The New York-based company said Tuesday that it will likely report sales of $3.02 billion for the three-month period ended May 2. That would mark a 45% drop from the $5.5 billion in the yearago period and is in line with its previous estimates released late last month.
Macy’s is also estimating a quarterly net loss of $652 million, or $2.10 per share, for the first fiscal quarter. That compares with net earnings of $136 million, or 44 cents per share, in the yearago period.
Insurance telemarketers fined $225M for a billion robocalls
The U.S. communications regulator on Tuesday proposed a $225 million fine, its largest ever, against two health insurance telemarketers for spamming people with 1 billion robocalls using fake phone numbers.

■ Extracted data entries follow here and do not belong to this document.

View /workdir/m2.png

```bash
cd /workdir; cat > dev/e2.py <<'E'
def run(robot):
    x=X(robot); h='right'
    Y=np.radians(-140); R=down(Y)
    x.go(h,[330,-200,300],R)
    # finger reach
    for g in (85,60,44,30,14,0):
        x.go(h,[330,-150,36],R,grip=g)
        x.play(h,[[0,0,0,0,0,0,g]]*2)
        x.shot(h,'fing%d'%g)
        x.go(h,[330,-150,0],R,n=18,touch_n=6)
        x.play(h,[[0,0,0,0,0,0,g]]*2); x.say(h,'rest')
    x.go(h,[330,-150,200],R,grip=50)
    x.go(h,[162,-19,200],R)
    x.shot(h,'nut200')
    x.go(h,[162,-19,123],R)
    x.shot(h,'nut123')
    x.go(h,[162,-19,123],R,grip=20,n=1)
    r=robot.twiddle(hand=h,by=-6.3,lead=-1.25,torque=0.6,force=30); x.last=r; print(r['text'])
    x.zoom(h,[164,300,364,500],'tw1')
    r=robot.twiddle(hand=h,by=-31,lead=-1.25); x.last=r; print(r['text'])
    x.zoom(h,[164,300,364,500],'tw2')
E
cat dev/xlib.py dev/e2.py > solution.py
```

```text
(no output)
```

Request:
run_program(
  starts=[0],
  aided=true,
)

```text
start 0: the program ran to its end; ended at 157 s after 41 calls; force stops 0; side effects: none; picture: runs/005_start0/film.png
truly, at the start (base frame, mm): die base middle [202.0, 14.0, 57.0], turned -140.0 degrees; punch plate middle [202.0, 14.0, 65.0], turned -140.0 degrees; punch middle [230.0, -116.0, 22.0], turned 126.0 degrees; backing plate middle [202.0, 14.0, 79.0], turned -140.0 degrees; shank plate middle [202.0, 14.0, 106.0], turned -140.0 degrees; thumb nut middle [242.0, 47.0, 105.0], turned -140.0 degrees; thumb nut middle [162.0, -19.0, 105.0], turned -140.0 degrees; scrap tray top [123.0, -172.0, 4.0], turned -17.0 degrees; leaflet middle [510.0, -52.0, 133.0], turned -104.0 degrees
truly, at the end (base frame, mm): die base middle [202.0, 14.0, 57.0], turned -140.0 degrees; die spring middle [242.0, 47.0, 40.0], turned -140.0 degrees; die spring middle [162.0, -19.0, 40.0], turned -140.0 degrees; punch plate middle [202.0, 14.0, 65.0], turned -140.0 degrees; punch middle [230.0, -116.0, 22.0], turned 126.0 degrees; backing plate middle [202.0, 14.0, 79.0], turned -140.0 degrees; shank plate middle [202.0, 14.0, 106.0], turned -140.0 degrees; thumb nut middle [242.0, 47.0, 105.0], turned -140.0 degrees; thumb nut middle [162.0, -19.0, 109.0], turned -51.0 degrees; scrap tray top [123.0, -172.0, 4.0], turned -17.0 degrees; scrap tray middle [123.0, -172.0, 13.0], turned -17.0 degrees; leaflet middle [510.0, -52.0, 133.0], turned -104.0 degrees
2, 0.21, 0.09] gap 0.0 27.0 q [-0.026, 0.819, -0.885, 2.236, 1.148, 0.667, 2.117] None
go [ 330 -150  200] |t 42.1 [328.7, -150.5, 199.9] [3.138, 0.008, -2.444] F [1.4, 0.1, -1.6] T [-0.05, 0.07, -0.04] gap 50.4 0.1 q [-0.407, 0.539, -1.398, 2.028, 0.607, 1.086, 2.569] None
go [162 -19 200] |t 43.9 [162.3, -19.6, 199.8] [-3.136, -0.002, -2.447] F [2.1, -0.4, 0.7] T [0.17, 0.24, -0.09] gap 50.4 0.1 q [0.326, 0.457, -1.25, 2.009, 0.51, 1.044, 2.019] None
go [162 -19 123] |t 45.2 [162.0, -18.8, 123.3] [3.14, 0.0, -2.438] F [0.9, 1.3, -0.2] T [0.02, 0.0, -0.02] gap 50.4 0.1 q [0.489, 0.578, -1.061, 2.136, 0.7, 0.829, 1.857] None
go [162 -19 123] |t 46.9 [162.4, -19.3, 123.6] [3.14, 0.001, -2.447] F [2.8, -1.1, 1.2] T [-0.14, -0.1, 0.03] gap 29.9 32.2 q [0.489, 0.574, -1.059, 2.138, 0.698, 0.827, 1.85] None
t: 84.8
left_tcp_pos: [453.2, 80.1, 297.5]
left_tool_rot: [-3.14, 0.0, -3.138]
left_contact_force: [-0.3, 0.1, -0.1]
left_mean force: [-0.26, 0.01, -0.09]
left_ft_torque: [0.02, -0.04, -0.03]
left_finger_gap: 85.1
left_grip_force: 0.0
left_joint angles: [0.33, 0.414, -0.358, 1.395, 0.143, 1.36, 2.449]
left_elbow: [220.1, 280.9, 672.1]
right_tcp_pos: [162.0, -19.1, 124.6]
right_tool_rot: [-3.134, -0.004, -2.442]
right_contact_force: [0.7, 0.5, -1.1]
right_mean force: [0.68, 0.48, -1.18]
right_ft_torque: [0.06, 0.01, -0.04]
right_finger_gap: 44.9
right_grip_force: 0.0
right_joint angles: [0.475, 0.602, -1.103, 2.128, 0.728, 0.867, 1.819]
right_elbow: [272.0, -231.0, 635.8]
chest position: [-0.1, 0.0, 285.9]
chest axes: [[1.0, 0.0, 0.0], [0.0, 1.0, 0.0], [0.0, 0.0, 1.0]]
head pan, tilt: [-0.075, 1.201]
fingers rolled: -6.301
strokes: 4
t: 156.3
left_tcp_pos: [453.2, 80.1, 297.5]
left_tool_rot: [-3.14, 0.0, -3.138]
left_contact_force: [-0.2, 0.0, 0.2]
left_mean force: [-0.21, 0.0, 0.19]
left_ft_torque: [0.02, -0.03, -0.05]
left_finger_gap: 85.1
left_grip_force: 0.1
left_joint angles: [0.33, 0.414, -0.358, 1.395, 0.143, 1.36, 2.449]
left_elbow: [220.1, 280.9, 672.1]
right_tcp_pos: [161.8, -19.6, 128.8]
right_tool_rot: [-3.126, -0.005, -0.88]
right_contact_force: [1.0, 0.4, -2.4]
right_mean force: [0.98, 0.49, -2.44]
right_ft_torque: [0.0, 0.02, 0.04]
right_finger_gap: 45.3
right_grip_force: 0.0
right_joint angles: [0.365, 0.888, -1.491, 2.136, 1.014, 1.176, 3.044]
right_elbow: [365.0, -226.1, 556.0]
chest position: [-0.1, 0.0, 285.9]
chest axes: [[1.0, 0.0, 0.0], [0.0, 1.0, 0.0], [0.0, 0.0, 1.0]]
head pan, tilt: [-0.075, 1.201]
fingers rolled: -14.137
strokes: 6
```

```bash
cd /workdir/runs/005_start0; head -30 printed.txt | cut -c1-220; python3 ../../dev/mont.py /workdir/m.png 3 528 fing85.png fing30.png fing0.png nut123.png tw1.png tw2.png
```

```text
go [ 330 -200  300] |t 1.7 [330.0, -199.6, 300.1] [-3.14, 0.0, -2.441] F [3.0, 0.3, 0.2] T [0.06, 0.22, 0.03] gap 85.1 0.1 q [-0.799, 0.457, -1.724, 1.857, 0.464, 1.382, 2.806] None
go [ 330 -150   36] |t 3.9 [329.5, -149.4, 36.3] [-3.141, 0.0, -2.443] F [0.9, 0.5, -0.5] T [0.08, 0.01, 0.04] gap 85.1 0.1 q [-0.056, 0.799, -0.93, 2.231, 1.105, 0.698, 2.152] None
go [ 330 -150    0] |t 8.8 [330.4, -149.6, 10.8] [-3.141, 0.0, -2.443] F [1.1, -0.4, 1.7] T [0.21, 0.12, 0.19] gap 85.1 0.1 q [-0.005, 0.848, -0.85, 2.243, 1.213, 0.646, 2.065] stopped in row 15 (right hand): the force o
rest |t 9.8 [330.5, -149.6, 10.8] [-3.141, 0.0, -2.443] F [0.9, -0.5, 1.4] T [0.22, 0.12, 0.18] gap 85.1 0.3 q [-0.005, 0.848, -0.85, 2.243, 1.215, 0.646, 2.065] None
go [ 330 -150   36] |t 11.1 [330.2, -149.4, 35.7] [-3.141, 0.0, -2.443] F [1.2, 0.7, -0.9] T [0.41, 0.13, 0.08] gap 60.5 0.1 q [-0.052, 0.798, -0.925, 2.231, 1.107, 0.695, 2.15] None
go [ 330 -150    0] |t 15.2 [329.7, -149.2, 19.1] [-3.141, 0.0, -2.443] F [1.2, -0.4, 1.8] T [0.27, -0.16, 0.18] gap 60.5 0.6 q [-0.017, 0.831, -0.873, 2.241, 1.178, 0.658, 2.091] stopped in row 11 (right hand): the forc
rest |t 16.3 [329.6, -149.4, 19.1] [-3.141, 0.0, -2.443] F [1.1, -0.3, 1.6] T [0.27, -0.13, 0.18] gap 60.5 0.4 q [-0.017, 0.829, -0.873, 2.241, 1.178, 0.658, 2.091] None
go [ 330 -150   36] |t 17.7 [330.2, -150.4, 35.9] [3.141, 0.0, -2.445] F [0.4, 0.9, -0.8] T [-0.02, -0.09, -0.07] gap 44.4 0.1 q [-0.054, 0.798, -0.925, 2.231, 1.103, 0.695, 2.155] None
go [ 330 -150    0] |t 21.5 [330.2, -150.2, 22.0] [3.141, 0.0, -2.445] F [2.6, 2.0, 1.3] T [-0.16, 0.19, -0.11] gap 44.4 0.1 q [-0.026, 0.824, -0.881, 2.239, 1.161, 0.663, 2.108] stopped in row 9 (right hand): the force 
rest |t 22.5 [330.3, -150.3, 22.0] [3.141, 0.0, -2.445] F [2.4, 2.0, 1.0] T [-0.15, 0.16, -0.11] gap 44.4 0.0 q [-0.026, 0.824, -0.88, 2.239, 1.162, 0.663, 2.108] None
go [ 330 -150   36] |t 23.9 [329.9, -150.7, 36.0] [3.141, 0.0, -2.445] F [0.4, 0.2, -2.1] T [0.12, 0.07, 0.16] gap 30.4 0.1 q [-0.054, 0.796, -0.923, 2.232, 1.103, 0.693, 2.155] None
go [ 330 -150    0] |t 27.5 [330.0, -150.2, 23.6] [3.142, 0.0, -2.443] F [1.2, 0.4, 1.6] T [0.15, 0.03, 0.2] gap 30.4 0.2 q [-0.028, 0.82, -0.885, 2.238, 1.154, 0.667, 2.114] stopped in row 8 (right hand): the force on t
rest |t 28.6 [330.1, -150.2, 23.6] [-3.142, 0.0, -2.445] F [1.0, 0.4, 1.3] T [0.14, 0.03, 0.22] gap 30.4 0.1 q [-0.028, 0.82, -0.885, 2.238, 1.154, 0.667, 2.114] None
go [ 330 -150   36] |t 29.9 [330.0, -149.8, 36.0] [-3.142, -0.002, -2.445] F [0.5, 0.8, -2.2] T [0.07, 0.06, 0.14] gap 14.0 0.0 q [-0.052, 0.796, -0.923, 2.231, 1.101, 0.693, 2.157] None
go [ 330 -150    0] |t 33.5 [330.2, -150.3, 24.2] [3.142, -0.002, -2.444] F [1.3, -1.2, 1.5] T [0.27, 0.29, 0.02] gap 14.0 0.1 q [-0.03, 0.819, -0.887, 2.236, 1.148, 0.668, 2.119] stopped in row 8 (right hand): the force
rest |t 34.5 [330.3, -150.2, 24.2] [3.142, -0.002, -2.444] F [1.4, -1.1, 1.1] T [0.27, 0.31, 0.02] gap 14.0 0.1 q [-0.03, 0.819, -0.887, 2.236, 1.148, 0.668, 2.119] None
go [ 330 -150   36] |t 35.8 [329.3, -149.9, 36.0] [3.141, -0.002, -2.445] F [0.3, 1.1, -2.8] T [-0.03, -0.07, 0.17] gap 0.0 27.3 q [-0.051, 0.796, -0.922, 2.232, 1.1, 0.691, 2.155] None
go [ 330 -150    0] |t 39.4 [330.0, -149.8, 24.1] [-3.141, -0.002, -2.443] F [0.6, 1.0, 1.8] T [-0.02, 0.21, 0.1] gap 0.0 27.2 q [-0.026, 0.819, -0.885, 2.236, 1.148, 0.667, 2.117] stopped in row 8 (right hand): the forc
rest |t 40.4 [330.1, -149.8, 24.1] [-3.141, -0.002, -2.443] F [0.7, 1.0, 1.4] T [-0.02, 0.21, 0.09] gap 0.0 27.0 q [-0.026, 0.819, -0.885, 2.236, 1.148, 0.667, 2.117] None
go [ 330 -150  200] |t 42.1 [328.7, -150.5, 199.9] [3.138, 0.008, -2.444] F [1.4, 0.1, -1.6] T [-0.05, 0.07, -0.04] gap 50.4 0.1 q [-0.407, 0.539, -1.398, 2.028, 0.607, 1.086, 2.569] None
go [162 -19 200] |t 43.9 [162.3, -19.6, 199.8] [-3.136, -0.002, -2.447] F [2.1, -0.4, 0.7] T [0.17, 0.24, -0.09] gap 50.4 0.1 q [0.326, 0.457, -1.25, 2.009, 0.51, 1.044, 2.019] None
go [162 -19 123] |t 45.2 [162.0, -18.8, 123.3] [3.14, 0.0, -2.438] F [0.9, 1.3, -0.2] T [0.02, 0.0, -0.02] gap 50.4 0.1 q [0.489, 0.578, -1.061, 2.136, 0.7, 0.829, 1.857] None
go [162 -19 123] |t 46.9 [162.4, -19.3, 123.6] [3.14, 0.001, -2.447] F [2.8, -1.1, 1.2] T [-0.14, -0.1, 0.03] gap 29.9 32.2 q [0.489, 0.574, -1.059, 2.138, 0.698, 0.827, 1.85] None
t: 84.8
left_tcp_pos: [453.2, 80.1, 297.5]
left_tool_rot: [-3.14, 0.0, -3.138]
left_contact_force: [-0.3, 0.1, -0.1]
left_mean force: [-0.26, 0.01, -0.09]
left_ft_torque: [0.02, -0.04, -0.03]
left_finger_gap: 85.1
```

The Federal Communications Commission said John Spiller and Jakob Mears made the calls through two businesses. State attorneys general of Arkansas, Indiana, Michigan, Missouri, North Carolina, Ohio and Texas also sued the two men and their companies, Rising Eagle and Jsquared Telecom, in federal court in Texas, where both men live, for violating the federal law governing telemarketing, the Telephone Consumer Protection Act.
The FCC said the robocalls offered plans from major insurers like Aetna and Unitedhealth with an automated message. If consumers pressed a button for more information, however, they were transferred to a call center that sold plans not connected to those companies. The FCC said the Missouri attorney general sued Rising Eagle’s largest client, Health Advisors of America, for telemarketing violations last year.
Over more than four months in early 2019, the FCC said, these telemarketers faked the number their calls displayed in caller ID with intent to deceive consumers; purposefully called people who are on the Do Not Call list; and called people’s mobile phones without getting permission first. The fine is not a final decision. Spiller and Mears will have a chance to respond.